Him: ‘I spent most of my salary on presents for her, everything a woman wants.’
Women passengers, silently, with vehemence: Material gifts are not a substitute for substance. And perhaps she might have wanted or needed those material things but not you as part of the gift, needing to feel beholden to you. Would she have been free to say ‘A paid-for holiday in Mauritius would be wonderful but I would prefer to go there with my sister’ or were the gifts all about you?
Him: ‘I wanted to us to start all over in a brand-new relationship.’
Women passengers: Aargh! Some of the script is about gender relations and that power imbalance between men and women and some of it has to do with a shared lack of realism. If your ex-partner wants a brand-new relationship, he or she will have to find a brand-new partner. You are the same people and in the same relationship with memories and patterns that will not just disappear. Startiung over is wishful thinking. Better to make amends, forgive and accept that the memories will stay around for years to come.
Him: ‘You know what bugs me most about women? –’

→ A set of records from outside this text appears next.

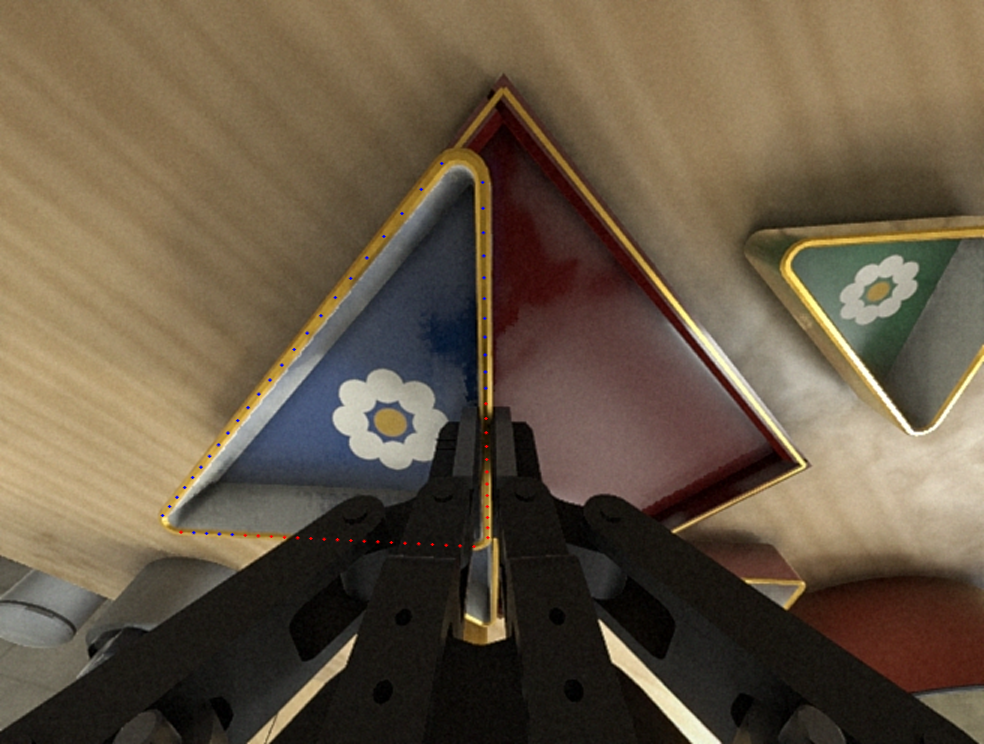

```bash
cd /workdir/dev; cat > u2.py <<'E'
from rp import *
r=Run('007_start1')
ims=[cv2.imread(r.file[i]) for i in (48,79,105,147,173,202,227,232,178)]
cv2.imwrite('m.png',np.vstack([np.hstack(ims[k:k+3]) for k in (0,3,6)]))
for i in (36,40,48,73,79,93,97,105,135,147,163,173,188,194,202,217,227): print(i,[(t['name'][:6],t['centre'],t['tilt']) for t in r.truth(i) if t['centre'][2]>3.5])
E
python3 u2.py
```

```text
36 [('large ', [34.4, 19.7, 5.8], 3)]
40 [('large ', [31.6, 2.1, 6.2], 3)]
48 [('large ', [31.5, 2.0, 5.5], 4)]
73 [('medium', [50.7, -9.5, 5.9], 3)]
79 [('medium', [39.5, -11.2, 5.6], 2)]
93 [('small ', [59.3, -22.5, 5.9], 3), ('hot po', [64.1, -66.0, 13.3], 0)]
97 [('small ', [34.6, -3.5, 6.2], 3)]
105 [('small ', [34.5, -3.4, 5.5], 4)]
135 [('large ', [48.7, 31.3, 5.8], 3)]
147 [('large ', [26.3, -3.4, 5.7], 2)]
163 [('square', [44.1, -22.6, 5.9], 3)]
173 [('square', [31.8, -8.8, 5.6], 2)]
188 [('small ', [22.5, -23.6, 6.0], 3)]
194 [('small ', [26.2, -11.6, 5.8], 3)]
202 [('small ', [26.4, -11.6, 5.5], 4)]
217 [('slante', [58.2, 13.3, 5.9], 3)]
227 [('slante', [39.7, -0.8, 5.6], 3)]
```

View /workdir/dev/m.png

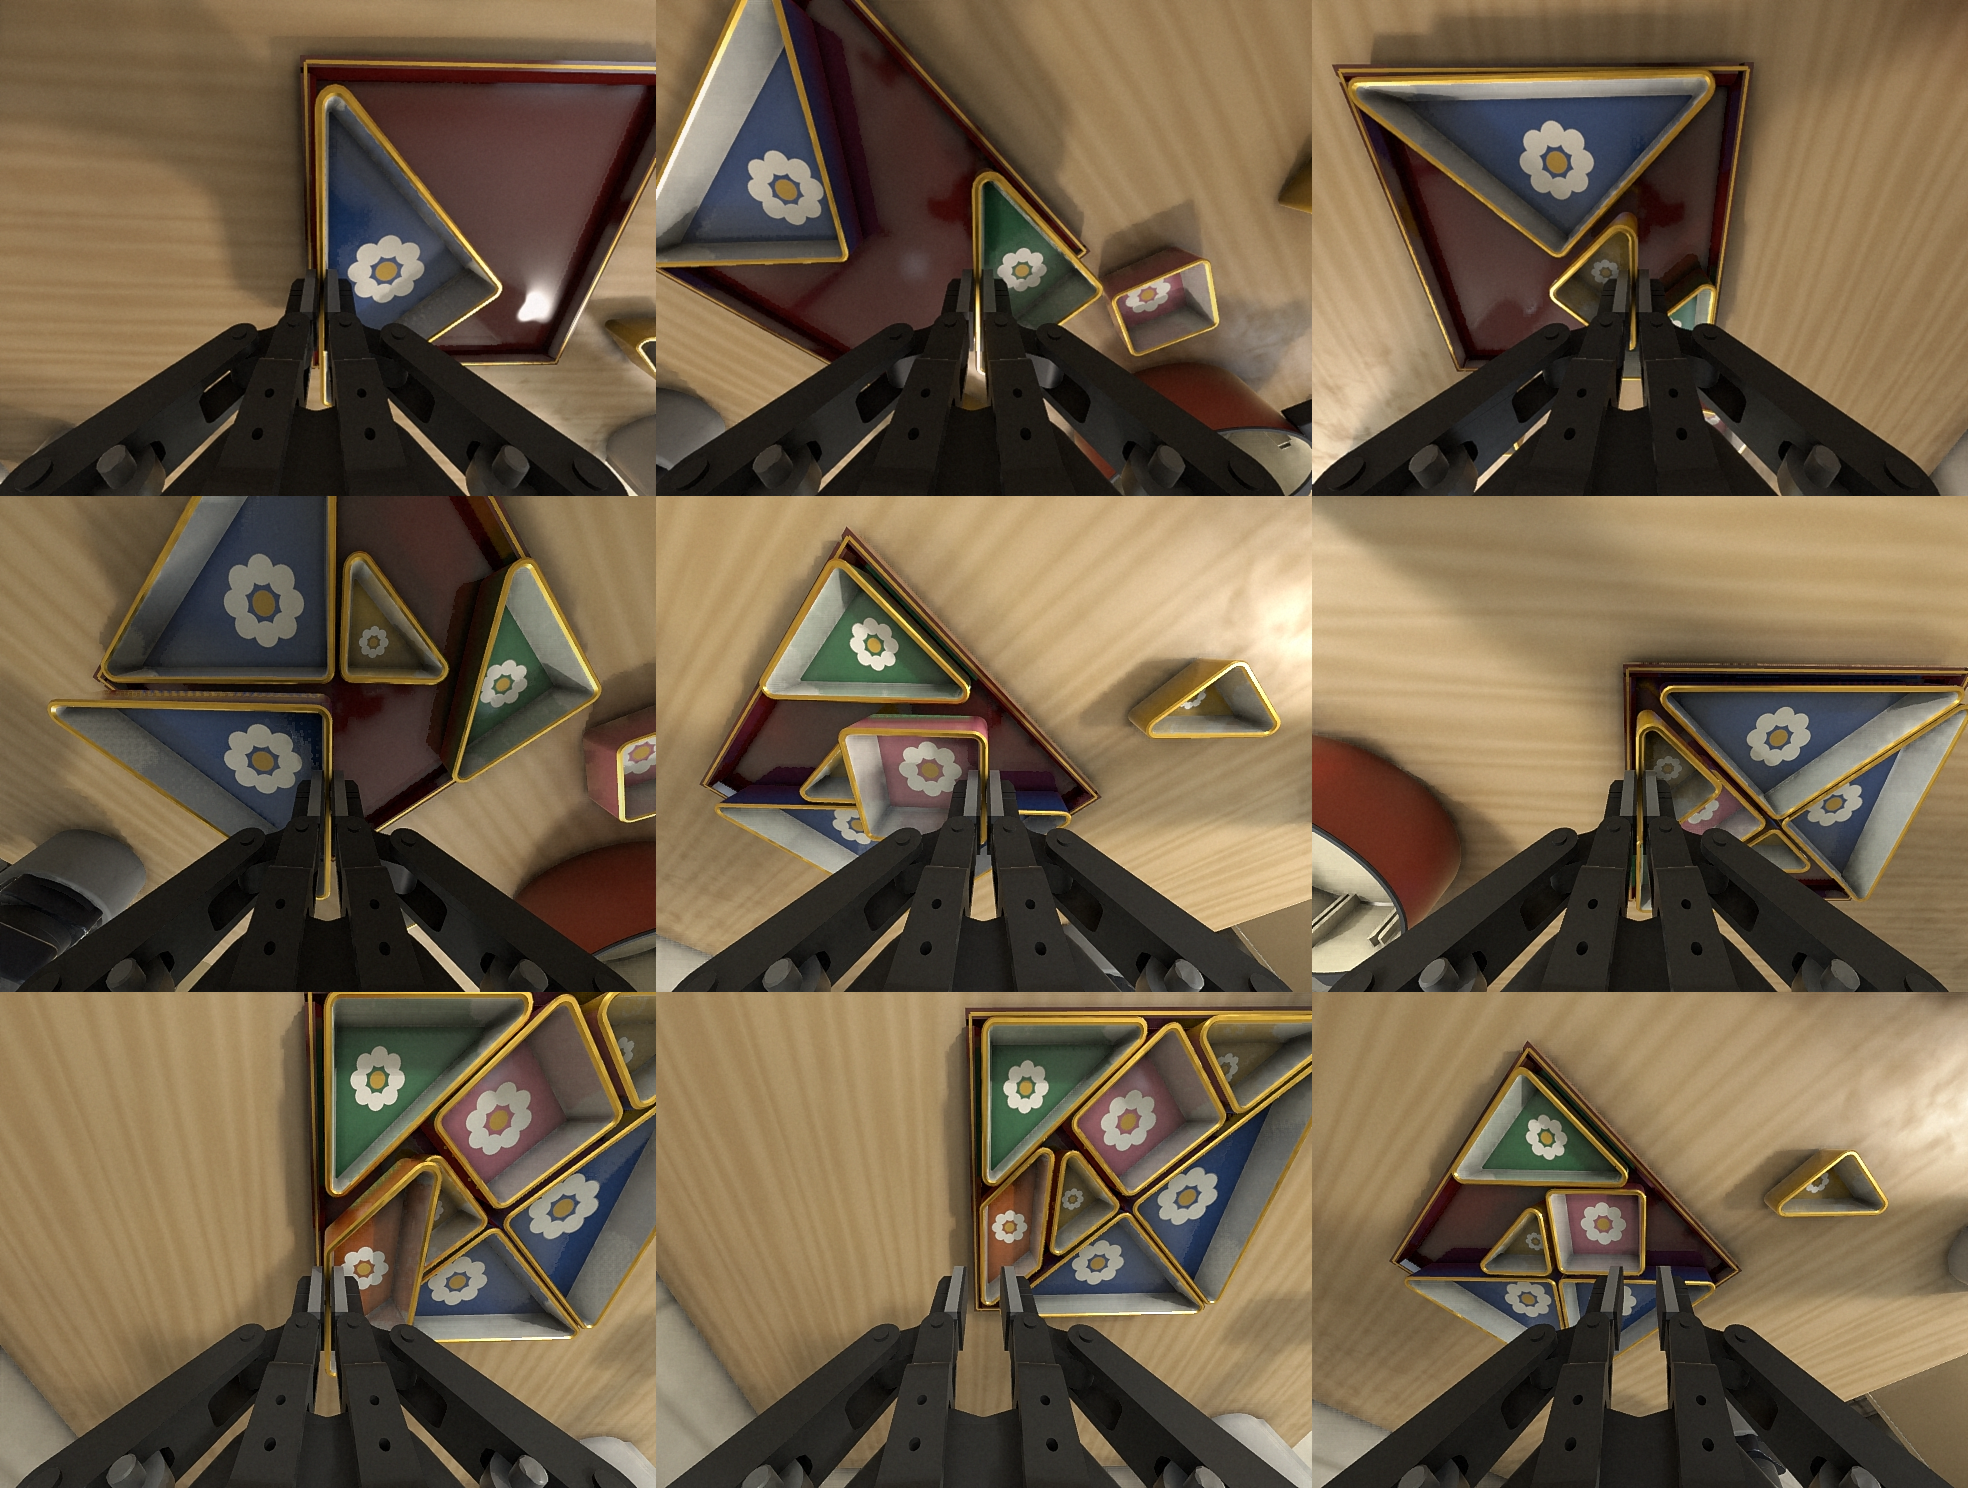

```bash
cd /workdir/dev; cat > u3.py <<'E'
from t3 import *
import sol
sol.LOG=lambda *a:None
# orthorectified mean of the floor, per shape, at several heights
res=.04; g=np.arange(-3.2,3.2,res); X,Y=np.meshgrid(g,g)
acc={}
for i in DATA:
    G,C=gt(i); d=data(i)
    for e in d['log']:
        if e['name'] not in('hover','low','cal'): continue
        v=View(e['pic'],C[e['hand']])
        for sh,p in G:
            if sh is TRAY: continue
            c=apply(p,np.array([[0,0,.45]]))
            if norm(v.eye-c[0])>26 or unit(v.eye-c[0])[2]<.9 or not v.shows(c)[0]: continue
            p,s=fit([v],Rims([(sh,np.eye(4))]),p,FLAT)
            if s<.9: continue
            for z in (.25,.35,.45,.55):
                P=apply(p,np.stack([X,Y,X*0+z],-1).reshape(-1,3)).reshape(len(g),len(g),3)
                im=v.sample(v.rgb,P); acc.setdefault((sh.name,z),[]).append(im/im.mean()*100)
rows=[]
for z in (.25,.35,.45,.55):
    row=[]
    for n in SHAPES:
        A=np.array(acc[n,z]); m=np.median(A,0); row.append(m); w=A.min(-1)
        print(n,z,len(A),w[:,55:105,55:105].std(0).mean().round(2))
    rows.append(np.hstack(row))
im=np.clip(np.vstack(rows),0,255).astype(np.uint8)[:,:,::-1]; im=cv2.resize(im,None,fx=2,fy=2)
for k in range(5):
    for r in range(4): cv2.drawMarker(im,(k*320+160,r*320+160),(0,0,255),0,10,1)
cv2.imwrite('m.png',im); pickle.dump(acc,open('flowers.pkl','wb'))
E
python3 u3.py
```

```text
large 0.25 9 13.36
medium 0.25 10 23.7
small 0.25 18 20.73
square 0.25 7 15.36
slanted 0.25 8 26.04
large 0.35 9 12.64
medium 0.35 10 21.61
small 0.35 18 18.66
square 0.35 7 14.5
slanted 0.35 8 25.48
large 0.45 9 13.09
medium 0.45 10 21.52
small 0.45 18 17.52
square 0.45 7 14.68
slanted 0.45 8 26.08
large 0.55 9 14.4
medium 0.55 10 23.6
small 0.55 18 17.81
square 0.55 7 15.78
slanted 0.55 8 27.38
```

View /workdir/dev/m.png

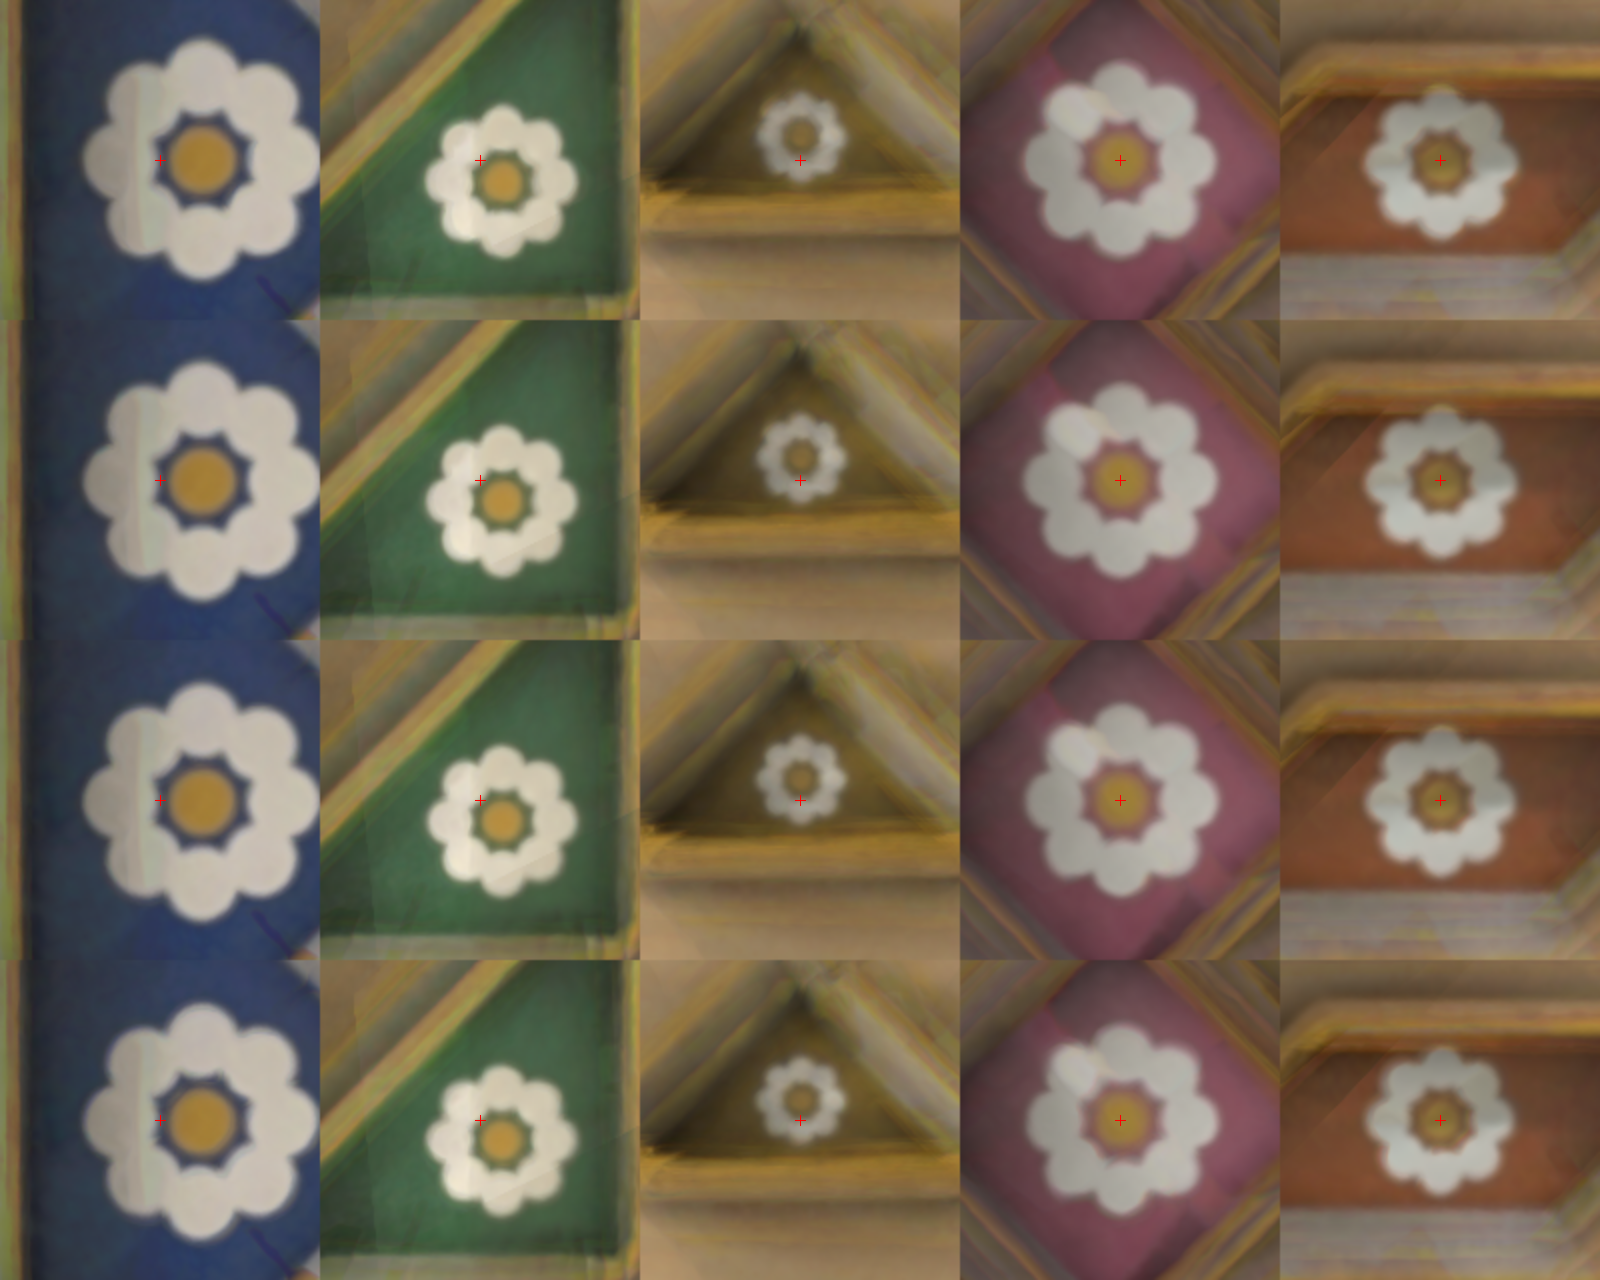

Women passengers, aloud, in desperation: ‘Oh look there is a chanting goshawk perched on that fence! And the moon is coming up over the mountain! The problem is not you, Henry. The problem is patriarchy, that dinosaur lurking behind the scenes. We will find some way to address sexism and all those weird expectations about women that surround us like a fog all our lives. Why does male privilege blind men to their own sense of entitlement? Would it be different if men suffered sexual violence or were financially dependent on women? ‘
Unlearning sexism is like unlearning racism. And no, women complaining about men is not the same thing. The insights of Audre Lorde, Adrienne Rich, Simone de Beauvoir and bell hooks should be required reading for basic lifeskills.
That feels better. On the whole my temper has improved in sobriety because I speak up more often and trust my instincts when it comes to reading situations and recognising my own part in what happens. And sober confrontations might be painful and jarring but don’t go down the road of vodka-inspired lunacy.
But it isn’t easy. Active alcoholics adopt an escapist lifestyle while drinking, habits of thoughtless idealism or cynicism, procrastination, avoidance. Easy on ourselves, hard on others. Recovery meetings are accepting of lousy interpresonal skills and unquestioning social attitudes. But those old expectations and attitudes carried into a new more conscious way of living are like rocks lurking just under the surface of the water. They leave us floundering or unsatisfied or wondering where the hell we went wrong. Think, think, think! as the message above the chairperson’s seat at a meeting reminds us. Change may be called for, a renewal of the mind.

So~~it’s not ONLY American men, then?? LMAO…
Caught up a little on reading your blog, missing you and it’s all my crazy schedule. I am doing Nano tho–and have purchased a little notebook, but cannot seem to get the router right…sigh. Perhaps my 13 year old grandson will come fix it for his old nan….lol
He He…I enjoyed your silent comebacks a lot Mary. Tell it!
And it’s not just former alcoholics who have this problem, that’s for sure.
I have heard many times in meetings from alcoholics in Al-Anon that they did not know how to have a relationship. I wonder if I did either because my relationships have all been with alcoholics. I know that I am not sexist. I am scarred and bruised but still standing up right. And I know that I cannot make another happy. Excellent post that I needed to read Mary.